CPI inflation moderated to a five-month low in January, coming in at 4.31 percent, marking a decline for the third consecutive month. According to economists and experts, the softening is likely to continue going ahead as food prices ease.
According to data, headline inflation is likely to cool further in February, amid lower vegetable and pulses prices. "We expect core inflation pressures to remain largely capped in February across most categories, except for the rise in gold prices and some pass through from a weaker currency," said Japan-based brokerage Nomura Holdings.
Beyond February, the combination of robust crop output and the government’s sensitivity to price flare-ups is likely to lead to lower food inflation this year. "On core inflation, we see downside pressures from weak domestic demand and continued deflation in manufacturing input costs, which should keep core inflation in the 3.5-4.0 percent range over the next one year," added Nomura.

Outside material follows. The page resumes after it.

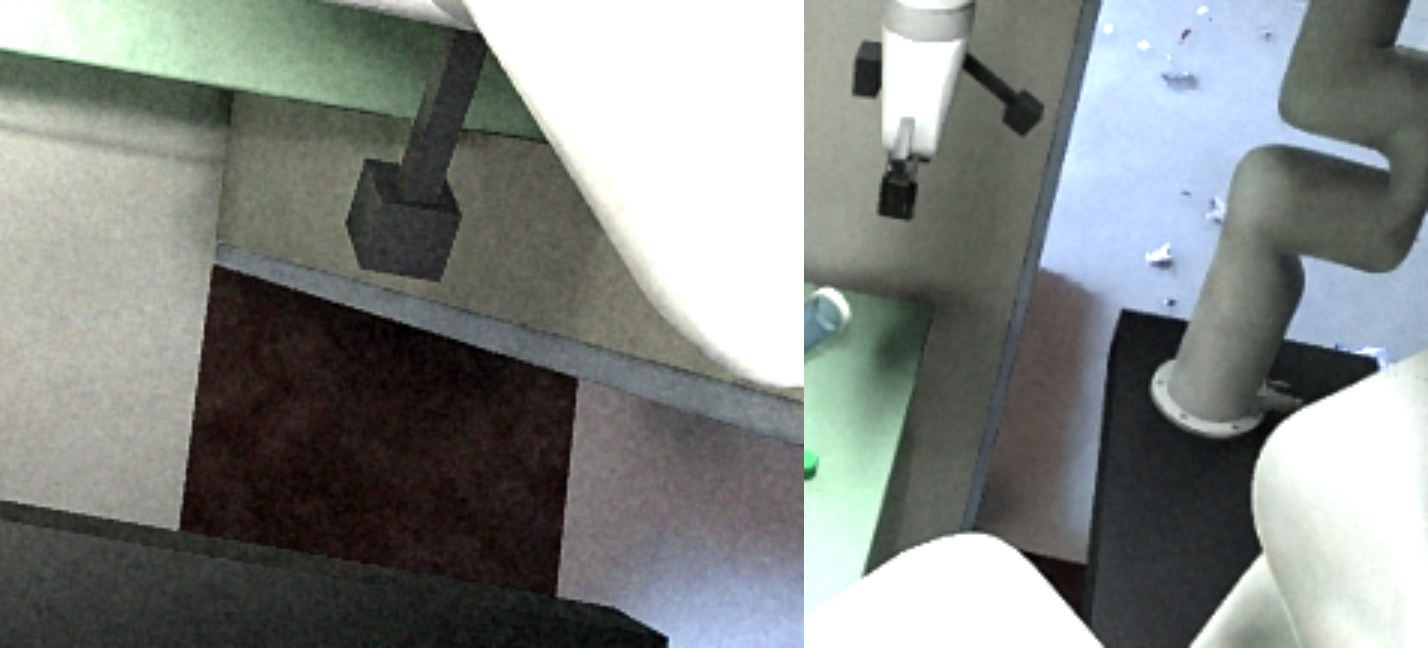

Also Read | Retail inflation eases to five-month low of 4.31% in January
While inflation is likely to be softer going ahead, so is growth. The slower growth phase is likely to continue in the near-term, noted analysts at Nuvama Institutional Equities, as India Inc is seeing weak topline growth and households are seeing softer incomes and moderating loan growth.
While the government tax cut could help support pockets of consumption, it might not be sufficient to revive the business cycle, stated the brokerage. Growth is still seeing headwinds from a fading of pent-up urban demand, the lagged effects of tight monetary policy,
household balance sheet stress , slowing nominal income growth and a negative credit
impulse.
The fall in inflation comes just a few days after the Reserve Bank of India's Monetary Policy Committee embarking on its first rate cut since 2020, taking the benchmark lending rate to 6.25 percent after a quarter-sized cut.
However, will the RBI continue to cut rates ahead?
The consensus is a resounding yes, however the quantum of easing for this cycle is likely to be shallow - between 25 basis points and 50 basis points.
However, in the previous meeting, the MPC maintained its 'neutral' stance, in an attempt to indicate policy flexibility, should the picture on the cards change. "Policymakers prefer maintaining flexibility on rates and liquidity management, and not to be tied uni-directionally, given the fluid global dynamics that may also require them to be more nimble on policy responses for ensuring financial and macro-economic stability," said Emkay Global.
An outlier, Nomura Holdings said, "Against the consensus view of ~50 bps of additional easing, we continue to expect 75 bps of further cuts to a terminal rate of 5.50 percent by end-2025."
However, while the rate cut cycle is still debated, the softening inflation is likely to pave the way for further cuts, with most experts building in a 25 basis points cut in the RBI MPC's April meeting.